Ok, so my Ed Psych paper was due four minutes ago. Or, rather, four minutes ago was the last time it would be accepted without having marks docked. Have I been to school since Monday morning? Yeah, no. I'm currently at home screaming at the results charts in the research articles I'm using. None of these damned tables use units of measurement. The result for vandalism done by African-Americans between the ages of 14-16 is 2.6. Well, ok, I made that up, but that's what all the results look like. 2.6 what, exactly? I have spent the past three days trying to figure shit like this out. Right now, it's very tempting to just abandon the course and take an EDEL course with Bob next term for my last Ed credits. I won't, though. Instead, I'll just hand in this paper whenever I can get it done--it'll be accepted until Monday. I got above average on the midterm, so if I do as well on my final, I can get a crappy grade on the paper and still pass the course. See, this is why I can't do grad school. ^_^

Anyway, I must get some food and then return to work. Oh, and wish Jenilee a happy birthday. Happy birthday, Jenilee! =)

11/16/2007

Squeaky and Broke, Among Others

It is Friday morning. I handed in my Orchestration assignment yesterday (though I later realized I forgot to add the Scherzando marking... oops), and now I must start in on my EDPY 404 paper. I am 95% certain that I'm writing it on externalizing disorders, like substance abuse, but if I run into serious problems while researching, that may change. We were given a list of topics to choose from, and while we could present our own topic for consideration if we wanted, that was supposed to have been done by the end of September, which it, uh, is not... ^_^ So, yeah, externalizing disorders. I'm not about to touch the adolescent sexuality topic with a thirty-nine-and-a-half-foot pole. It's just not worth getting that annoyed to write a term paper.
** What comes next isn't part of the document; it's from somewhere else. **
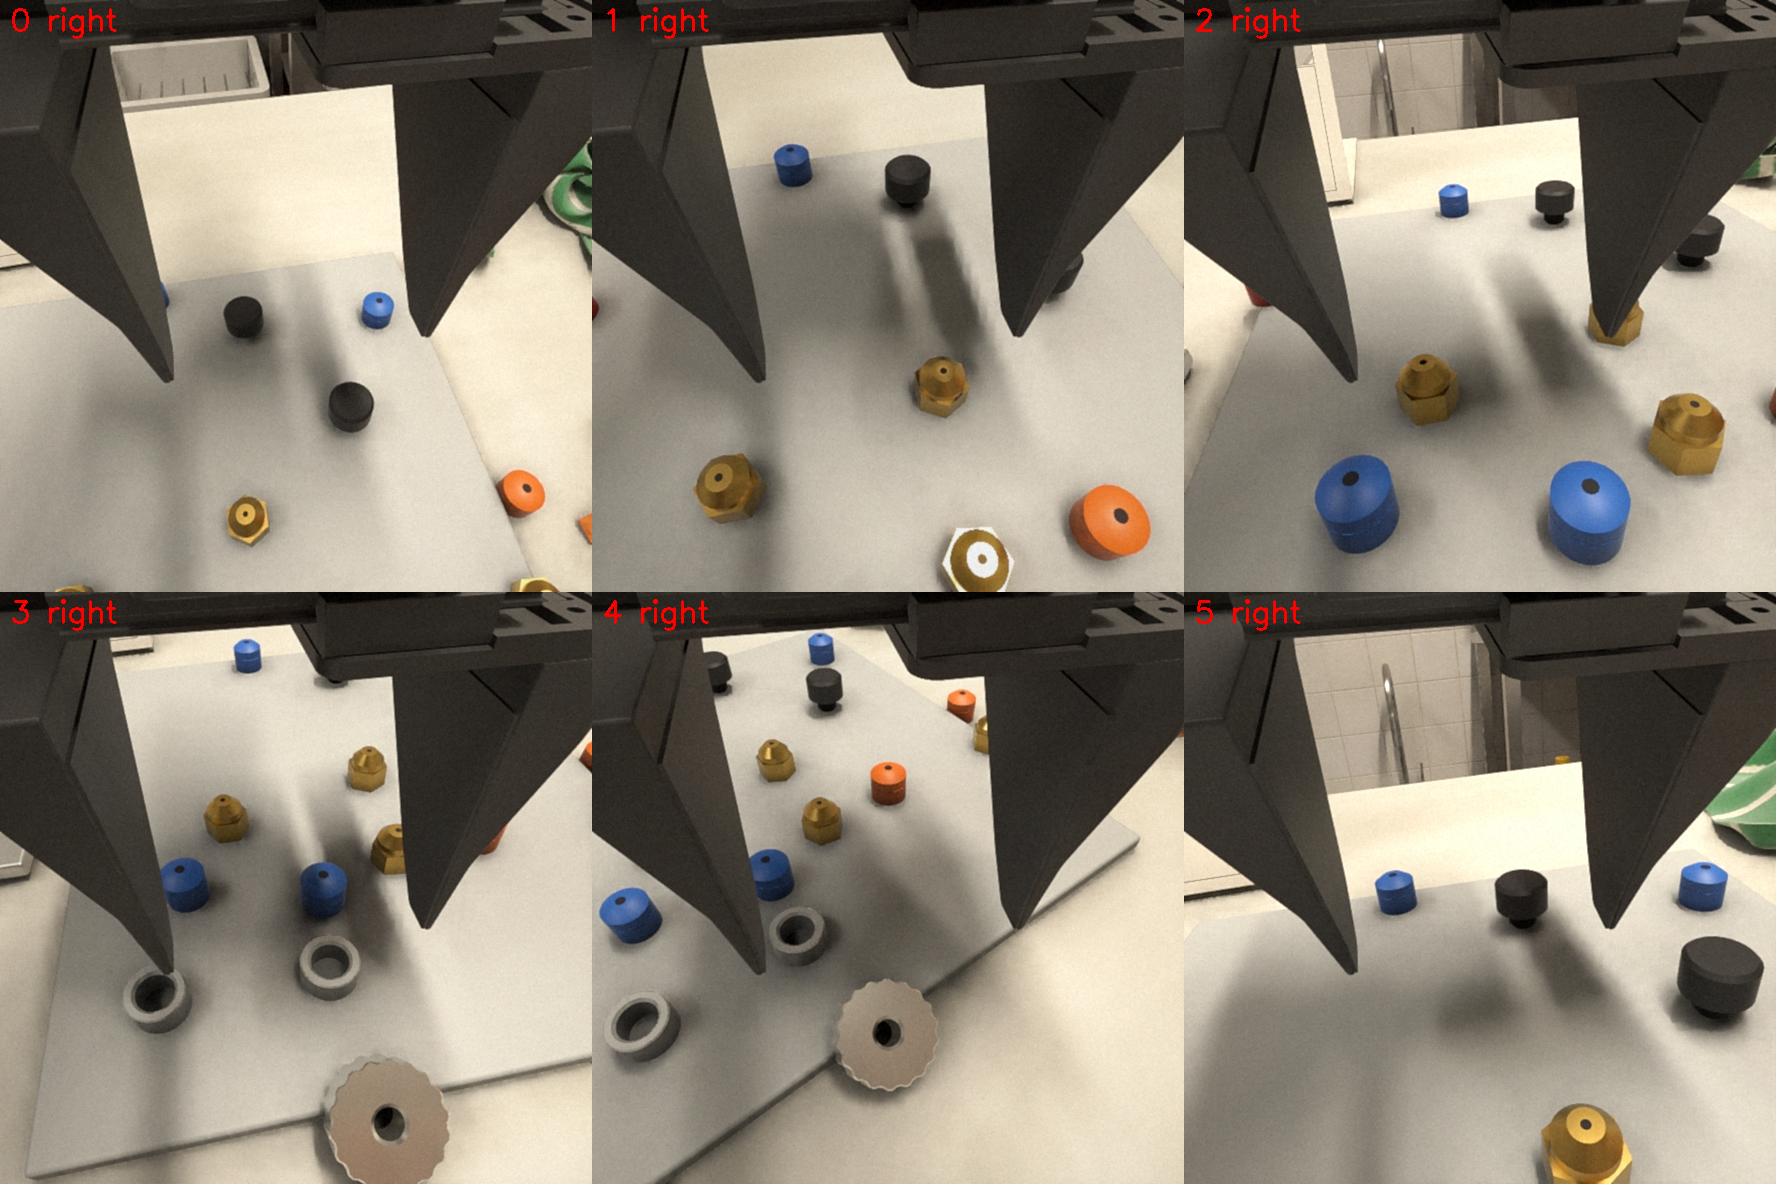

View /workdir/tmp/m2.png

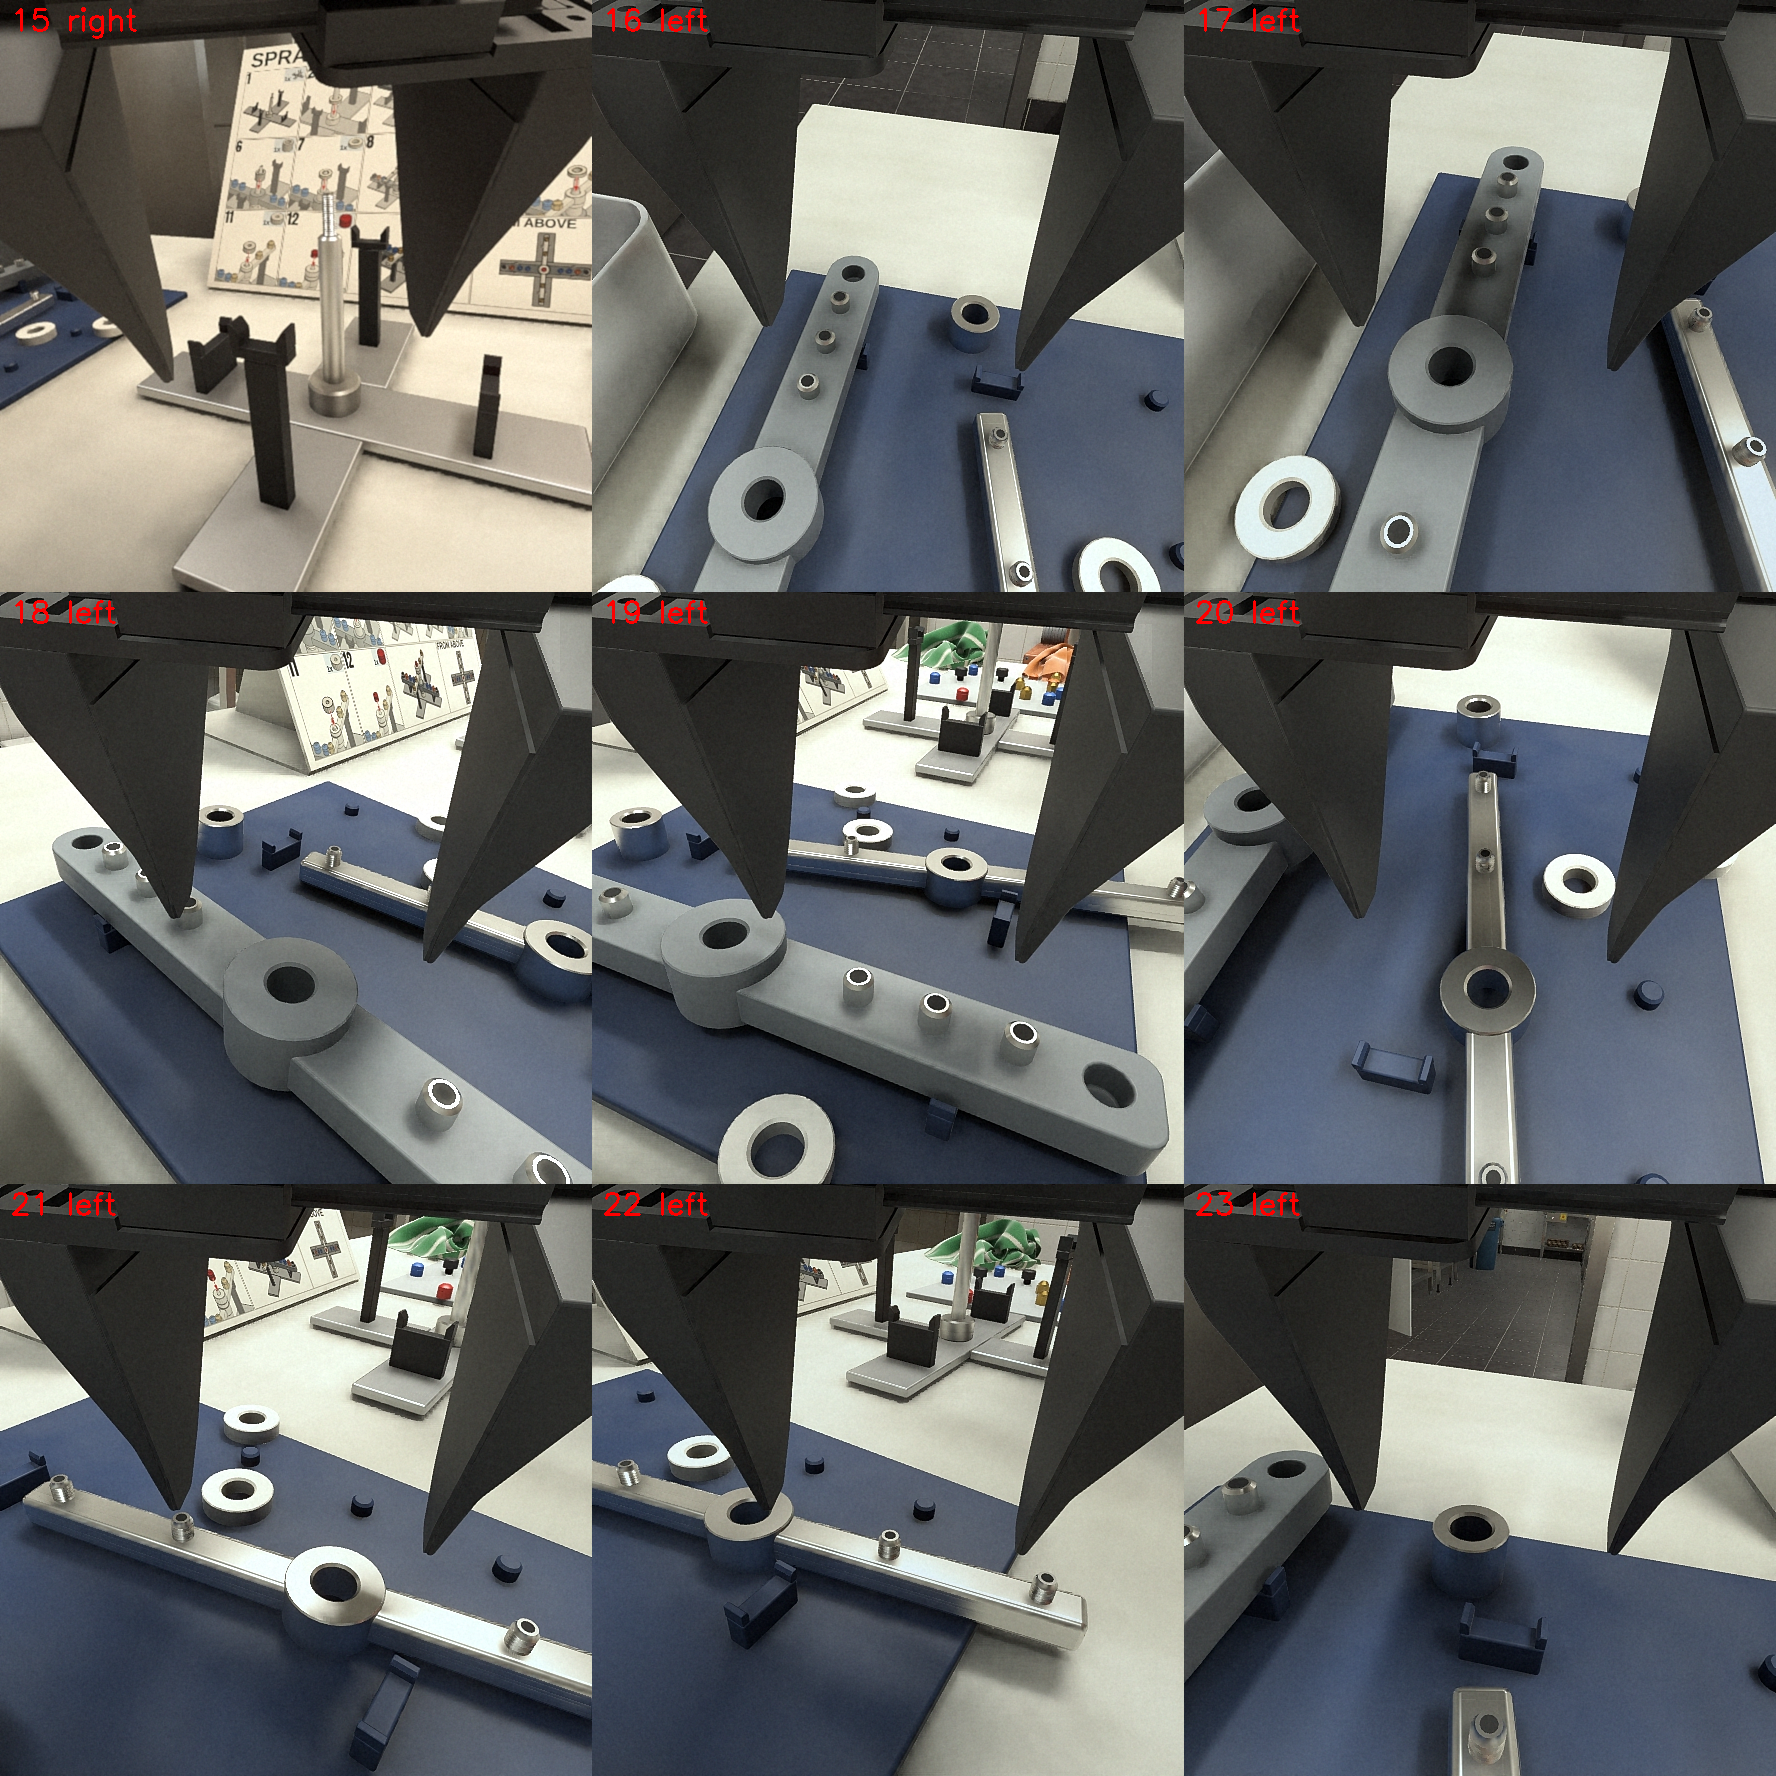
The backspace key on this computer squeaks. Like, "squeak"-squeaks. It would be kind of funny if it wasn't so loud. I'm in the Ed computer lab right now because the authentication programs in the FAB lab are borked. It was kind of weird walking in there and seeing nobody there, but almost all of the computers turned on at 9am. It had kind of a horror movie vibe to it. ^_^

I am annoyed at how long it takes for my paycheques to clear. I am broke until my last one clears, I think on Tuesday of next week. *sigh* I signed up for automatic deposits when I started working at Old Navy, but it never kicked in. Maybe I should re-apply. The whole being broke thing is rather problematic with my caffeine addiction. If anybody is stuck on what to get me for Christmas, Starbucks gift cards will be loved, cherished and used frequently. ^_^

Ok, now I'm procrastinating. (Best graphical representation of procrastination I've ever seen: A pocketwatch sitting in an armchair. There was also the sound of ticking. Ah, old Sierra games. ^_^) Time to get to work.

11/14/2007

On My Second Cup of Coffee

I'm at school, though I'm not really sure why I bothered. I slept through my first class, showed up to skip my second class, and have no intention of going to my third class. The only reason I'm here is because I don't feel like writing out my string orchestra score by hand. I had enough of hand-writing scores in Band Techniques class. And since I've never bothered to finagle myself a copy of Finale, school is the only place I can do this assignment not by hand.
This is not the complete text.